お話ではチューニングが悪くなったとのことだったが、通電した当初は中波は機能していたが暫く
すると音量、感度共に低下した。 FM も辛うじて動作したが米国バンドのままなので改造を要する
それとハムが若干混入しており、ダイアル糸も滑っていた。 この種のラジオの修理、改造に付き
ましてはこちらの ホームページ https://vrc-tezuka.sakura.ne.jp/ からお問い合わせ下さい。
7月12日 先ずは絶縁の劣化が考えられるペーパーコンデンサの交換に取り掛かった。
イヤハヤ可也の数で驚いたが全てのペーパーコンデンサを交換した。
交換後FMでは可也感度、音量も増加したがAMでは殆ど変化が診られなかった。 トラッキング調
整でも殆ど変化は無かったが、IFを調整したところドラスティックに感度が増加した。 ただIFT1の
2次側(下の画像の左側の右上の調整穴)の変化が無く一度分解してみる必要が有りそうだった。
7月13日 今日朝一で通電したところFMは良好だったが、AMは音量、感度とも低く昨日とは大き
く異なっていた。 念の為各真空管のgm(エミッション)を測定してみたがディスクリミネータとAM
の検波をになっている19T8の二極管部(x3)のエミッションがMIni. Valueを可也下回っていた。
しかしAM検波を行っている部分は若干低いだけなので感度、音量低下の原因は真空管では無く
IFT内部のマイカ・コンデンサに問題が在ると想われた。 こうなると作業量は一挙に増加して仕舞
い先にお伝えした金額を超えて仕舞うのでどうするか悩むところだ。 *1940-50年代の米国製ラ
ジオには今回同様IFT内部のマイカ・コンデンサの問題が多く、修理は困難で難航することになる。
7月21日 IFT(中間周波トランス)の修理は1940年代~1950年代の米国製ラジオの修理で最も
難航するが、今回のモデルではAM/FMの両IFTが一つのケースに収まっており更に困難なもの
となる。 上は1'st IFT、下は2'nd IFT で先ずは先日問題が診られた1'st IFTに取り掛かった。

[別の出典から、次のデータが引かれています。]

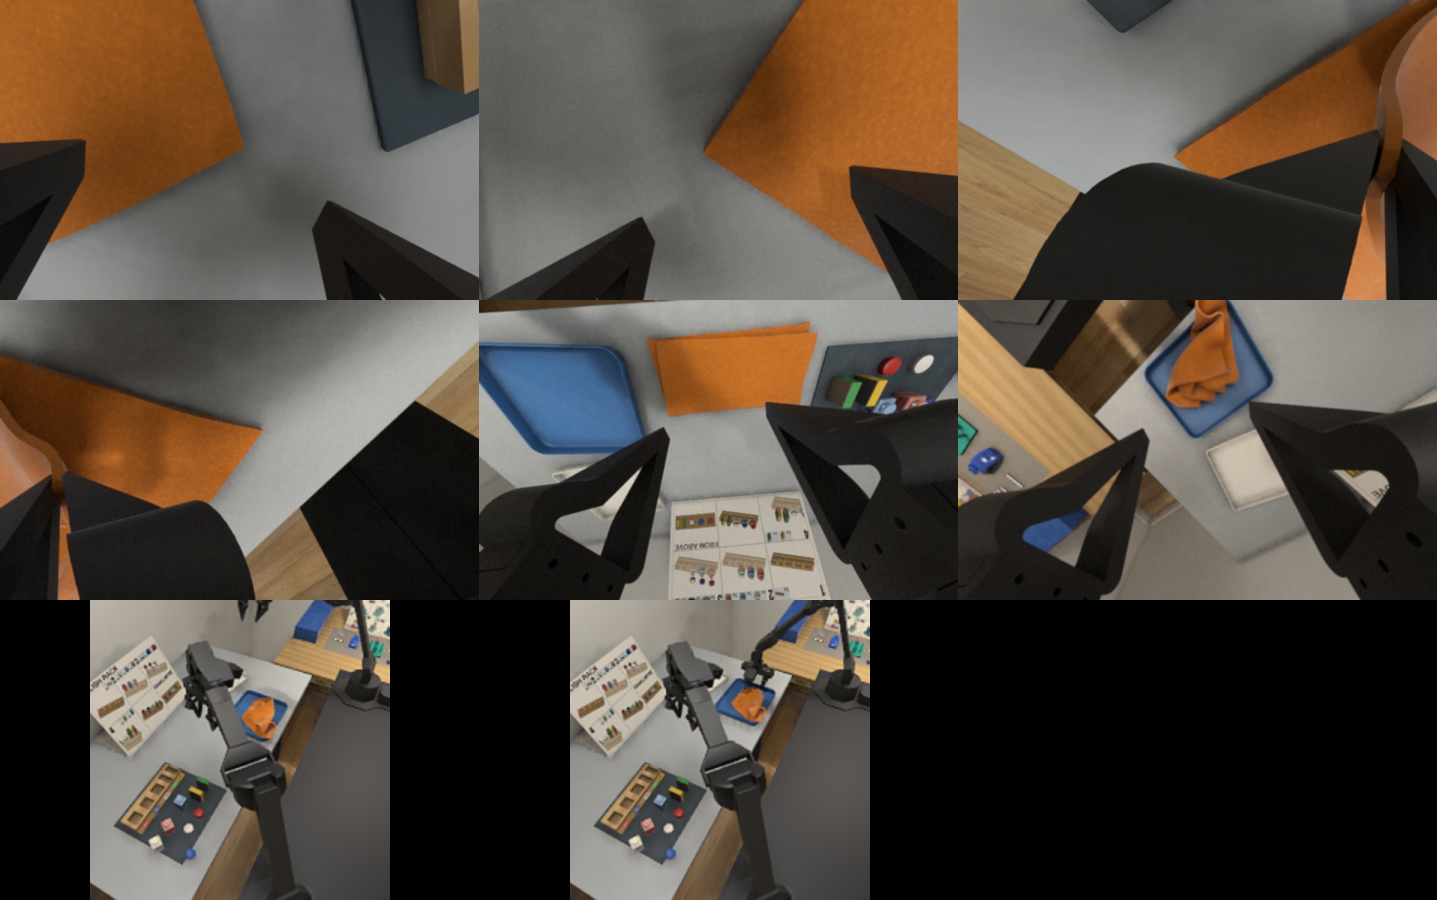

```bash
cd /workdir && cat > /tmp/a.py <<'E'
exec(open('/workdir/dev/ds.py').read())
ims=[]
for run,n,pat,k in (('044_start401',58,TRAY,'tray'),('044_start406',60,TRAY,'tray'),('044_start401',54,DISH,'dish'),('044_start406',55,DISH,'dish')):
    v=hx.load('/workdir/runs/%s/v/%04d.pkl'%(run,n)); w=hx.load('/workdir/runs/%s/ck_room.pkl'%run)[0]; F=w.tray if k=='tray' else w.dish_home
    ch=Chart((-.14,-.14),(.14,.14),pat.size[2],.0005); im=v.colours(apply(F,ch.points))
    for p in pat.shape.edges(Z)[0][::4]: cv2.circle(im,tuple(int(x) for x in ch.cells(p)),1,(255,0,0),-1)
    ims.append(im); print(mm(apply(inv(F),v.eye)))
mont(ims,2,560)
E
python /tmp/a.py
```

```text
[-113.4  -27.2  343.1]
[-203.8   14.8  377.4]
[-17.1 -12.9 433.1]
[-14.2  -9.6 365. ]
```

困った構造でコイルは底面のベークライト板で固定されており、このベークライト板を外さないこ
とには内部を診ることは出来ないが、その為には全ての配線を綺麗に外す必要が有る。
何とか取り出したが元々の設計の中に分解することは想定されて無い様想われる。
トライアンドエラーで共振コンデンサを選び1次、2次の共振周波数を約460KHzとした。
1次、2次の両共振回路の特性を見ようとしたがC結合で信号を加えても芳しい結果が得られず
結果としてM結合で好結果を得た。 1次、2次両共振回路が上手く動作した際の画像が下の波
形で、上手く行ったと組み込み動作を診てみた。 感度はドラスティックに増加し上手く行ったと
想い始めた頃から感度が低下し始めた。 何とも解せない これ以降2度分解しIFT単体での動
作を診てみたが問題は診られなかった。 3度目に分解したところで時間切れとなったので続き
は明日取り組むが、次に上手く行かなければ修理は諦めることにしよう。 想定した時間の2倍
以上となって仕舞った。 しかし時間経過で変化しそうな部分は見当たらないのだが?
7月22日 昨日IFTの共振コンデンサを調整した結果、組み込み通電すると短時間良好に機能し
たが数分で感度はガクンと落ちて仕舞った。 何とも原因が分からず不思議だったが、まさかと
は想ったが上の画像のマイカ板(この面はグランド電位)を外した。 ついでに組み込んだ後か
らでは調整が難しくなるのでFM用のIFT (10.7MHz) も調整しておいた。
組み込み祈る思いで電源を入れたが思いが通じたか非常に良好に動作してくれ、最終調整後こち
らで通常受信が困難な文化放送 (JOQR 1,314KHz) が作業台の上で良好に受信出来驚いた。
FMは聴かないとのお話だったが念の為国内バンドに改造した。 局発の周波数を実測したところ
45MHz程で驚いたがどうも2倍の高調波を使っている様だった。 (12BE6で80MHz辺りを発振させ
るのは無理が有るのかも知れない) 駄目元で発振周波数を70MHz台にしてみたが良好だった。
最後にダイアル機構を診てみたが部分的に動きがスムーズでは無かった。
バリコンのシャフトも重かったが、もう一つの原因は上の画像に見られる様ドライブ・シャフトえの巻
き付け方が逆で下の様に直した結果スムーズに動き始めた。
イヤハヤ真空管ラジオでこれ程時間を費やすとは考えていなかったが良い勉強になった!